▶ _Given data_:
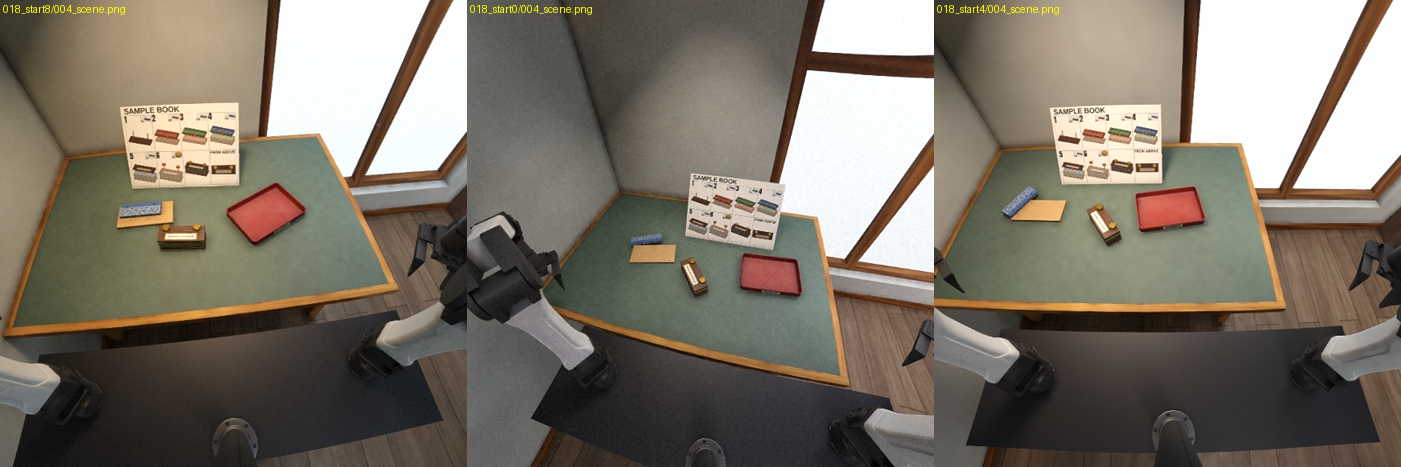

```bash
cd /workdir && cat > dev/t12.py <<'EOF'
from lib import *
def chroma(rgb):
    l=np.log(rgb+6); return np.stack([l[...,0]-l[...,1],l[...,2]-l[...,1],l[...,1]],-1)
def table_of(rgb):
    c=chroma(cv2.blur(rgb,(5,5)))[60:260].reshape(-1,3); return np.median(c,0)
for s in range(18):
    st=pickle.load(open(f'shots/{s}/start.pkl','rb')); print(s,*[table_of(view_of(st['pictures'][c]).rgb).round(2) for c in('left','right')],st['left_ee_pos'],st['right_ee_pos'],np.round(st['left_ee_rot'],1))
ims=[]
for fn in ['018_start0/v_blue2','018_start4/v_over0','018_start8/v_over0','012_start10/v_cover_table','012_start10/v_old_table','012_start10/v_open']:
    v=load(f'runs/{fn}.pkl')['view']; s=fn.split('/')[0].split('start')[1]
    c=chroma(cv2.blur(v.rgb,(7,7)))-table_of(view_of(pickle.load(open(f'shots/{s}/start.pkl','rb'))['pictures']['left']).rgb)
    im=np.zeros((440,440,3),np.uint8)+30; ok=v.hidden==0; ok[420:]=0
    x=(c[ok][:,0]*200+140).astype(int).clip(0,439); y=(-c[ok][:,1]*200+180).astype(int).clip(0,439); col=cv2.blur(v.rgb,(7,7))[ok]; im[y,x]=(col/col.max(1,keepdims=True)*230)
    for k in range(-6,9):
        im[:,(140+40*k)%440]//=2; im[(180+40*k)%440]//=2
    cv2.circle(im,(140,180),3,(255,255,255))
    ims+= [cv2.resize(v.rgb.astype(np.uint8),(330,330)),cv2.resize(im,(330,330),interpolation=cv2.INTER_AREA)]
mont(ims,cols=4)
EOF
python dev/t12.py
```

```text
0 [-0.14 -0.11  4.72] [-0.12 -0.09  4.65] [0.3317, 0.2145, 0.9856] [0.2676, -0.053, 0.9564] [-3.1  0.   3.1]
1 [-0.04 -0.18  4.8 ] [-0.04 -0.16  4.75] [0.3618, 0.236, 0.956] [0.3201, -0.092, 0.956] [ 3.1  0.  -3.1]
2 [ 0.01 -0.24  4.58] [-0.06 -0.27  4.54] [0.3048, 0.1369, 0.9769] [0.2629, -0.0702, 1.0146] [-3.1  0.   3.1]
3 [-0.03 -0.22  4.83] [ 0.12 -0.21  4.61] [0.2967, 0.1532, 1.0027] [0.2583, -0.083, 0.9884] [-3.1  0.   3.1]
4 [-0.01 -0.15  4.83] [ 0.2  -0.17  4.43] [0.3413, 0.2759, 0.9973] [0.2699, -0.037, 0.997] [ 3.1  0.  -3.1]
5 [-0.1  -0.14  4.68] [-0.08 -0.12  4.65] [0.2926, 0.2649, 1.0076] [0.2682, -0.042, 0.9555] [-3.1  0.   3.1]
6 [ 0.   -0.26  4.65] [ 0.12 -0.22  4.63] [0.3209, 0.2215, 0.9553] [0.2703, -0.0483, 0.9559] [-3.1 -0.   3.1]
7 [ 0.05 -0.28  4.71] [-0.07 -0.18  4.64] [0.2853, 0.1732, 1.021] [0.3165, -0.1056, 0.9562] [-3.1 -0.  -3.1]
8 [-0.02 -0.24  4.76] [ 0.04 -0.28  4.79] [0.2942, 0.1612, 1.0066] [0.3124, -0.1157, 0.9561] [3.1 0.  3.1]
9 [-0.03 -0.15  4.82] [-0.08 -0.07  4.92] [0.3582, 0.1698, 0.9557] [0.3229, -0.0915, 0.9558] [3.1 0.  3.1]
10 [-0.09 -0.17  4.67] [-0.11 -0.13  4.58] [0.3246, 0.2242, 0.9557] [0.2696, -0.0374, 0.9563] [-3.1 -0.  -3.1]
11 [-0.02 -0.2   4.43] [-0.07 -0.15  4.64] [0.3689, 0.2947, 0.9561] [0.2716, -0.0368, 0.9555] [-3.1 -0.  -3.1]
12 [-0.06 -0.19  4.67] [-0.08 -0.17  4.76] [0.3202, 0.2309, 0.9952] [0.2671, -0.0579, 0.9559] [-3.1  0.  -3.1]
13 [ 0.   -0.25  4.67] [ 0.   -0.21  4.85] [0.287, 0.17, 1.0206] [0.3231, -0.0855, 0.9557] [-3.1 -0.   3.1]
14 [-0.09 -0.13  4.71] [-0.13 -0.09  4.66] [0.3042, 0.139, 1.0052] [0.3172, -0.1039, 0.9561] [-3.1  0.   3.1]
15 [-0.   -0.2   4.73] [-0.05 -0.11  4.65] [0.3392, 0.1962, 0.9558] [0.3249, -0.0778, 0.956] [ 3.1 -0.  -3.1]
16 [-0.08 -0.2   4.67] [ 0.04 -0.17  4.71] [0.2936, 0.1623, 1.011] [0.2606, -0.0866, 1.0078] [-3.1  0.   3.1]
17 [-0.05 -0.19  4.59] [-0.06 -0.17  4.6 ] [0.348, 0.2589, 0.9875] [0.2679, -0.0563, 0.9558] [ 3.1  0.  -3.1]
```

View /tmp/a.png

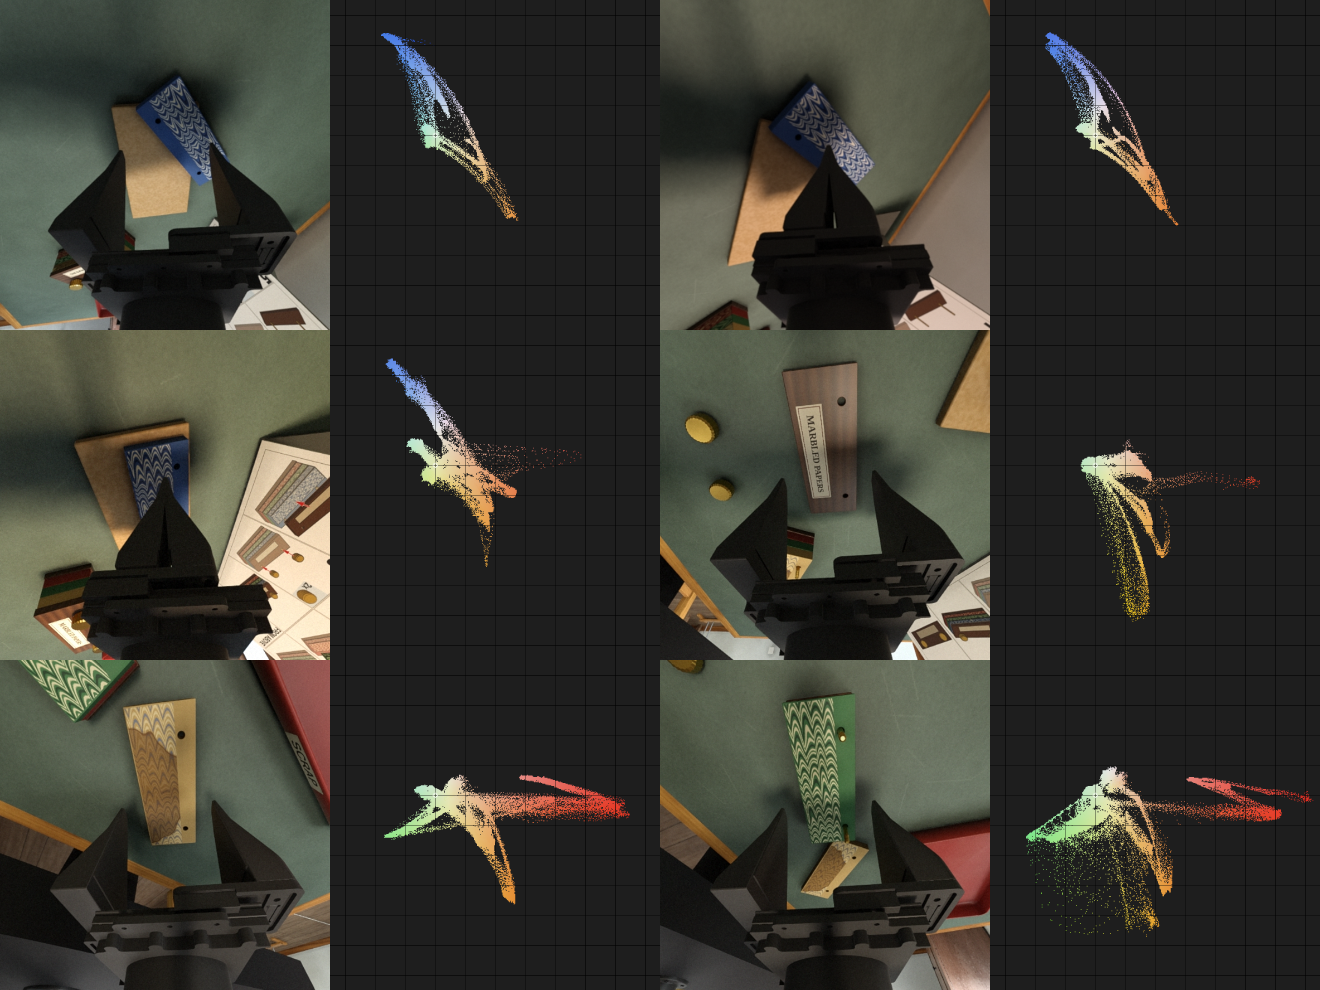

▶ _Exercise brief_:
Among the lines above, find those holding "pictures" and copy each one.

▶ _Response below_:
    st=pickle.load(open(f'shots/{s}/start.pkl','rb')); print(s,*[table_of(view_of(st['pictures'][c]).rgb).round(2) for c in('left','right')],st['left_ee_pos'],st['right_ee_pos'],np.round(st['left_ee_rot'],1))
    c=chroma(cv2.blur(v.rgb,(7,7)))-table_of(view_of(pickle.load(open(f'shots/{s}/start.pkl','rb'))['pictures']['left']).rgb)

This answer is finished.